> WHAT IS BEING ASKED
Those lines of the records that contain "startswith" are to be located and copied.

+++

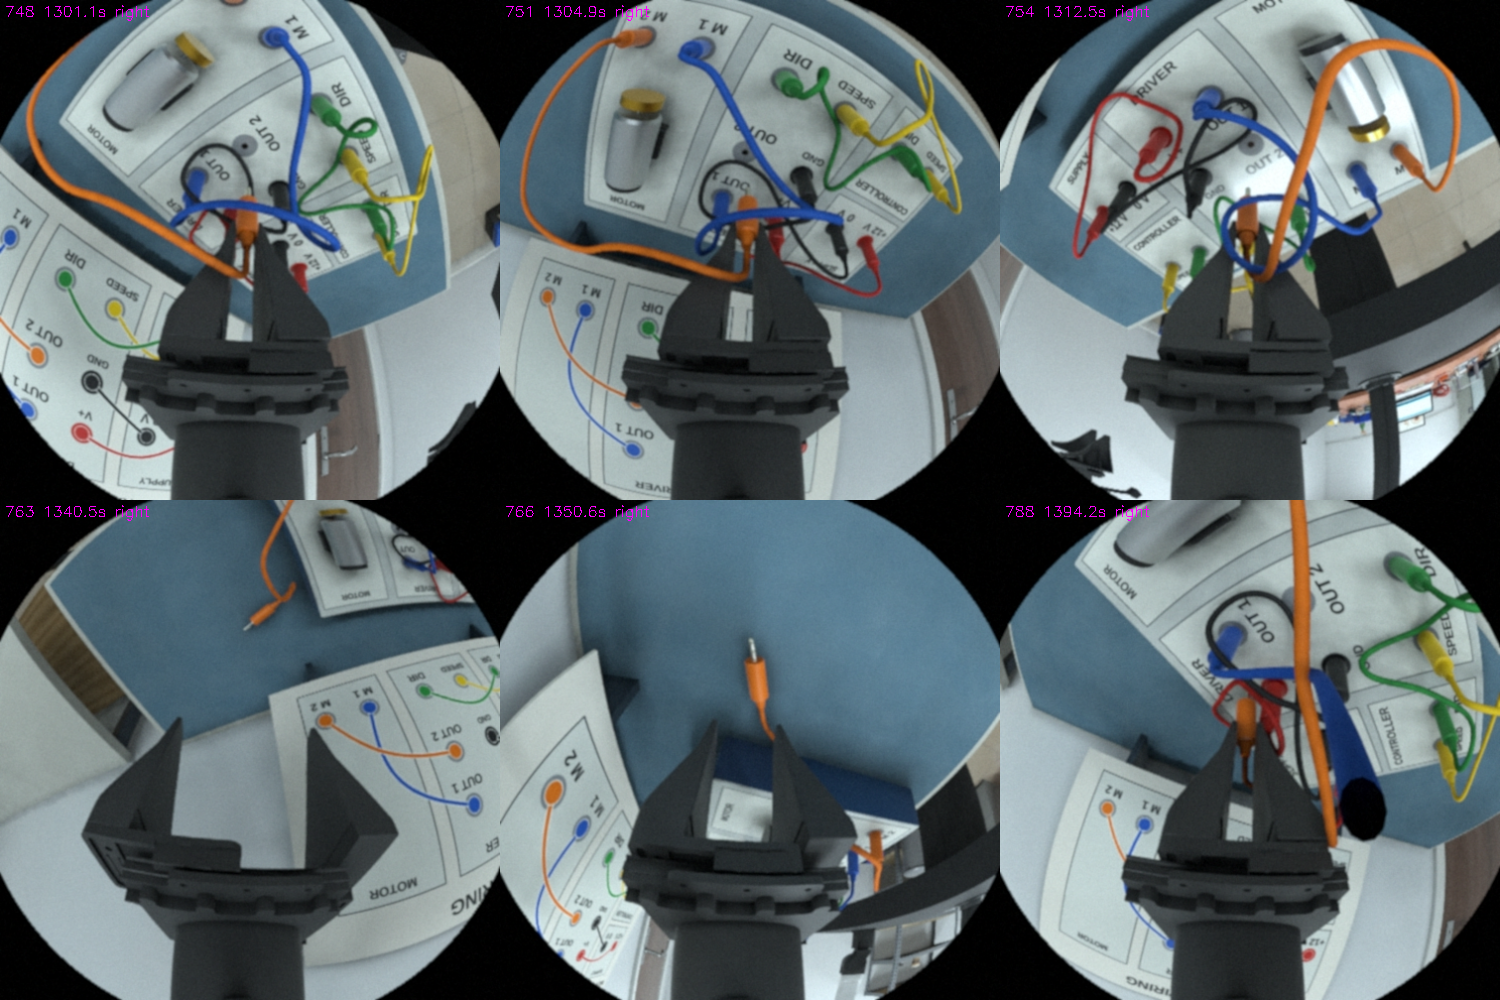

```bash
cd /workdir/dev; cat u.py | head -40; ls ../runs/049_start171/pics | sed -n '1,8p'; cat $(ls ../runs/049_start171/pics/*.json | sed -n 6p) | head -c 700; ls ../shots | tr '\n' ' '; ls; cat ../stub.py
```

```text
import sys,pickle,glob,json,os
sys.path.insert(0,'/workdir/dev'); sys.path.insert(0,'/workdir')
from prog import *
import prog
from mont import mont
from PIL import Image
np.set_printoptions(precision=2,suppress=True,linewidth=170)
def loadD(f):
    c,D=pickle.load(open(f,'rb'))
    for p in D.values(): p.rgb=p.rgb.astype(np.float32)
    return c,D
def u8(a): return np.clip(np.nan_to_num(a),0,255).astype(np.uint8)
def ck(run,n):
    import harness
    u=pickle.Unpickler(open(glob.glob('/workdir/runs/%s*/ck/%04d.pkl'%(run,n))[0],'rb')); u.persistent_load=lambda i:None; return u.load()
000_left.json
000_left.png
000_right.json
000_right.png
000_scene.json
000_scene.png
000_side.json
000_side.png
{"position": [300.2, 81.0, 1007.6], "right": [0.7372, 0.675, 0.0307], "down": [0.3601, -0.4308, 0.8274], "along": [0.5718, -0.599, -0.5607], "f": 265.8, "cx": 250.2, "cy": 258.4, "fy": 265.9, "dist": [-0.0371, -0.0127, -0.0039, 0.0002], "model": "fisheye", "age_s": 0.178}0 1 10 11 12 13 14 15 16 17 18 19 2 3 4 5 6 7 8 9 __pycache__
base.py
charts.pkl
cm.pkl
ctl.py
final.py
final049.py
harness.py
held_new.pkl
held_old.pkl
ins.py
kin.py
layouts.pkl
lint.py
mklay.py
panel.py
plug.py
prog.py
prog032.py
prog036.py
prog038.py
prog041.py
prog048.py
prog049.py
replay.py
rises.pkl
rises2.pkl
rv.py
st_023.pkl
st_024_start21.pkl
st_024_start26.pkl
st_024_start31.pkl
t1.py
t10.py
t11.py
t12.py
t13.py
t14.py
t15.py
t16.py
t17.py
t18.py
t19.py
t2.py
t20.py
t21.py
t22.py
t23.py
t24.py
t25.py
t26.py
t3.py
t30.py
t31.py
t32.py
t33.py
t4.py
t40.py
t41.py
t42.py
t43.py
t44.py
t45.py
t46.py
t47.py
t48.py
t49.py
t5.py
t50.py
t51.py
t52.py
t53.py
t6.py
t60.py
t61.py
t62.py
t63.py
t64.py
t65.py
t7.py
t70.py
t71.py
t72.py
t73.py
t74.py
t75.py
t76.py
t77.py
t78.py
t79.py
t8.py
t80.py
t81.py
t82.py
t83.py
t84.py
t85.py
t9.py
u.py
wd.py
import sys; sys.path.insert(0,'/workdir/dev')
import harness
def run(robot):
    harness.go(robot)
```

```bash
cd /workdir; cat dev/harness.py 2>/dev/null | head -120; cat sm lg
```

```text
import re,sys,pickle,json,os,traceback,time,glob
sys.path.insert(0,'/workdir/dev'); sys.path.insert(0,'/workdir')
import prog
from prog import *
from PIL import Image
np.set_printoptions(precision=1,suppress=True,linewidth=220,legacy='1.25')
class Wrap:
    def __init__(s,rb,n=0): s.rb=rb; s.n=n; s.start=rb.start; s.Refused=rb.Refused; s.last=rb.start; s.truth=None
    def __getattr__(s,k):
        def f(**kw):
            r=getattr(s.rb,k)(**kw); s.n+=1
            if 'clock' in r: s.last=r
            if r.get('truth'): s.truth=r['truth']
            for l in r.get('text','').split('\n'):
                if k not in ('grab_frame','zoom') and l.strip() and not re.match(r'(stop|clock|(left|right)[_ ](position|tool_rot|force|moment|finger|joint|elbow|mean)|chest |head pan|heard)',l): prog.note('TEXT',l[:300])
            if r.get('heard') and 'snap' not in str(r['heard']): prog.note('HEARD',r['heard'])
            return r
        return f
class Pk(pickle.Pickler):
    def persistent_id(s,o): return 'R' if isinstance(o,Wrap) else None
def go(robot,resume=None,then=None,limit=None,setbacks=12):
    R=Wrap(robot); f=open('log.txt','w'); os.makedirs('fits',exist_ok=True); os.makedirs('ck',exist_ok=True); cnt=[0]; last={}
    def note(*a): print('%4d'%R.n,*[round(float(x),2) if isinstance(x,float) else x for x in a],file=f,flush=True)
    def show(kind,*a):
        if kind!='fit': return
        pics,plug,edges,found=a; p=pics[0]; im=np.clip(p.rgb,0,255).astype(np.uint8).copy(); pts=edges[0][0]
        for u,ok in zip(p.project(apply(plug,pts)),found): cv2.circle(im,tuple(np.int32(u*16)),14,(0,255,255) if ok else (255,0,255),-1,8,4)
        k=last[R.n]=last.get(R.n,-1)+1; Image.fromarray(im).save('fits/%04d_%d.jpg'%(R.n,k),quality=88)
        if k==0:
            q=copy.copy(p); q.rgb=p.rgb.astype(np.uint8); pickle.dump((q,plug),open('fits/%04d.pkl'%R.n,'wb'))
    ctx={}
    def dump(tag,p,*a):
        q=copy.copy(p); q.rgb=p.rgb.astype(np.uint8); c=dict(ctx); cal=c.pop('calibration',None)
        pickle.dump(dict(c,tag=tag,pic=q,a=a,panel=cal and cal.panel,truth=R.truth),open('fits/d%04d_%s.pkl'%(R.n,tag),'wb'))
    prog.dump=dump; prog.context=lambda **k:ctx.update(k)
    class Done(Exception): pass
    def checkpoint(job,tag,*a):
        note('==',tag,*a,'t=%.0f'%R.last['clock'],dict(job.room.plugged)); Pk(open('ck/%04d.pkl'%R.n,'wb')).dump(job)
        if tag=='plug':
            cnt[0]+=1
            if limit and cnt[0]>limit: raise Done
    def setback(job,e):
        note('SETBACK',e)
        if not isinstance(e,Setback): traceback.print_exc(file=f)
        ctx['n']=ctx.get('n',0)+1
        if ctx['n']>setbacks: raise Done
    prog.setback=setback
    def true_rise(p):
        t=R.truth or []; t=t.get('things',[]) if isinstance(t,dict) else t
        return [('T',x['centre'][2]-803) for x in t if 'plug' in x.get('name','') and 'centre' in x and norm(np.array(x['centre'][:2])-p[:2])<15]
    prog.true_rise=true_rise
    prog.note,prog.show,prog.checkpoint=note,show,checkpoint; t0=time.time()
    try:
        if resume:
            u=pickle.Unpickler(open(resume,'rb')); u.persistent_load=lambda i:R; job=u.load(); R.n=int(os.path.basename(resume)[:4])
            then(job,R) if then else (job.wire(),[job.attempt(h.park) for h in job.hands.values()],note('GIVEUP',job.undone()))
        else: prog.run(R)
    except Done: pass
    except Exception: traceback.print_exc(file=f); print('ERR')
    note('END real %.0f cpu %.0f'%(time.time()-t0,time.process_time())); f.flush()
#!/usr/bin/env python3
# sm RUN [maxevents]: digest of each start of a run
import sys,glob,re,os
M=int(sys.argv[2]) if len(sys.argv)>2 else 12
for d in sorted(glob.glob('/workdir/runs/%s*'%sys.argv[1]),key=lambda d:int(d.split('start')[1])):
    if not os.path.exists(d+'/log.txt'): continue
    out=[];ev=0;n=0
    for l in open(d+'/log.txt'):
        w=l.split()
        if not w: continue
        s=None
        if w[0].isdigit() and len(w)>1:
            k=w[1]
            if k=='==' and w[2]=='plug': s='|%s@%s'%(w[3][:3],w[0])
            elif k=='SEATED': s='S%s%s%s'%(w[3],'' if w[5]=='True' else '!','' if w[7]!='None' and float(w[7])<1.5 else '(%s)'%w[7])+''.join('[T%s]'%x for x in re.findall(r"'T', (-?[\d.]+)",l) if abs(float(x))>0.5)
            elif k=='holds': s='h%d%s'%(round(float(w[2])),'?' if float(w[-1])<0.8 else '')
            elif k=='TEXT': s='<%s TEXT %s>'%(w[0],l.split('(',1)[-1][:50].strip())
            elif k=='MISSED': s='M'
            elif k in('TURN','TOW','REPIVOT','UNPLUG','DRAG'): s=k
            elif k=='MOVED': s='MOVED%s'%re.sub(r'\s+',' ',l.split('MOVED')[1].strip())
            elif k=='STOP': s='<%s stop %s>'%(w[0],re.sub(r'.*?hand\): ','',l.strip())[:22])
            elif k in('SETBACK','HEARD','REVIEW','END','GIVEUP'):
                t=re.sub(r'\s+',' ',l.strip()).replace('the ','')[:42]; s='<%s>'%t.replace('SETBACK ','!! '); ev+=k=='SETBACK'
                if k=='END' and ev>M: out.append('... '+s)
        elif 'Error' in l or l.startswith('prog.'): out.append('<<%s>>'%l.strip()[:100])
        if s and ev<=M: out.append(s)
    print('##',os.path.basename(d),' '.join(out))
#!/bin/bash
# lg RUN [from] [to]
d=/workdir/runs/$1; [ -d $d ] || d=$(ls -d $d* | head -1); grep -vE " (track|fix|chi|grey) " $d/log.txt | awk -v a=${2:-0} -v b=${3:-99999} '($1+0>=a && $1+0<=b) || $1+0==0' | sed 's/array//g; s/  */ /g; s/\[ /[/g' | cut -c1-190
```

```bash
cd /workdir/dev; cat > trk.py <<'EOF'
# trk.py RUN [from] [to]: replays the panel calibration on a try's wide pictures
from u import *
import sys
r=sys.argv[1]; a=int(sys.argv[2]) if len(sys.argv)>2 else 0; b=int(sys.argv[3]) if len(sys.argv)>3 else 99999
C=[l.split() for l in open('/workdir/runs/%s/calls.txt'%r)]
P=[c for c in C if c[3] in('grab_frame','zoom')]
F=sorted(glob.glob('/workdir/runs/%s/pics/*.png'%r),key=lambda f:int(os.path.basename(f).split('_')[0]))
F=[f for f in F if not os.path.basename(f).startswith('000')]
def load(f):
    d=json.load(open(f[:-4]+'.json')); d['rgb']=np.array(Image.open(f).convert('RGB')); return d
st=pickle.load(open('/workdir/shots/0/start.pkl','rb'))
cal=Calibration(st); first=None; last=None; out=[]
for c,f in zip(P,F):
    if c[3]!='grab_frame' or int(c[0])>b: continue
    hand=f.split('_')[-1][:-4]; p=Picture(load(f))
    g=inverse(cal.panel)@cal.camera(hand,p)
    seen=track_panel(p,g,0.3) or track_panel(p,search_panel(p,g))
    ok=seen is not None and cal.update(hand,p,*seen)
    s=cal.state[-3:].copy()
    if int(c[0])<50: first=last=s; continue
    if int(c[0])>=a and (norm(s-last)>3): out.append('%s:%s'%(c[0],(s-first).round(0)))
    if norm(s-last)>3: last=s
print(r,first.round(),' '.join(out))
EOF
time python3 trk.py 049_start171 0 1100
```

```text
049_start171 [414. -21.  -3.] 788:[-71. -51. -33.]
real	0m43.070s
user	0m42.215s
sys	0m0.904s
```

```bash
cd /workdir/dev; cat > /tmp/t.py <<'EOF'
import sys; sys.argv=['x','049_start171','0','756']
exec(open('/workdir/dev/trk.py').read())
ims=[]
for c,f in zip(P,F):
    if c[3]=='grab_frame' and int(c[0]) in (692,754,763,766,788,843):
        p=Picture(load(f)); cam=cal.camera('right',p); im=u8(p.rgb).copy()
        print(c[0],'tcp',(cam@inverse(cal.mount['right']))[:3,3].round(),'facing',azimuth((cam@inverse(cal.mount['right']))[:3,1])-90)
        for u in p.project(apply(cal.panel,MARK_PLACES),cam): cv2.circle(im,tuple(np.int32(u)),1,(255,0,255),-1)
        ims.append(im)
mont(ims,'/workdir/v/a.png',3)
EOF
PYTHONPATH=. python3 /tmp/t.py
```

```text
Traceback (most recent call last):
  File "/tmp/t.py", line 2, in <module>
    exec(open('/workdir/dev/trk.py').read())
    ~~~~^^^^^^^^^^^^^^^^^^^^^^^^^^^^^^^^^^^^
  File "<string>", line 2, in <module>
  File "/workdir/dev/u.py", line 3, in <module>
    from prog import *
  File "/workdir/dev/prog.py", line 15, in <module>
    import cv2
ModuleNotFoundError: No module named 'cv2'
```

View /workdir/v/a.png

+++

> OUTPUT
        elif 'Error' in l or l.startswith('prog.'): out.append('<<%s>>'%l.strip()[:100])
F=[f for f in F if not os.path.basename(f).startswith('000')]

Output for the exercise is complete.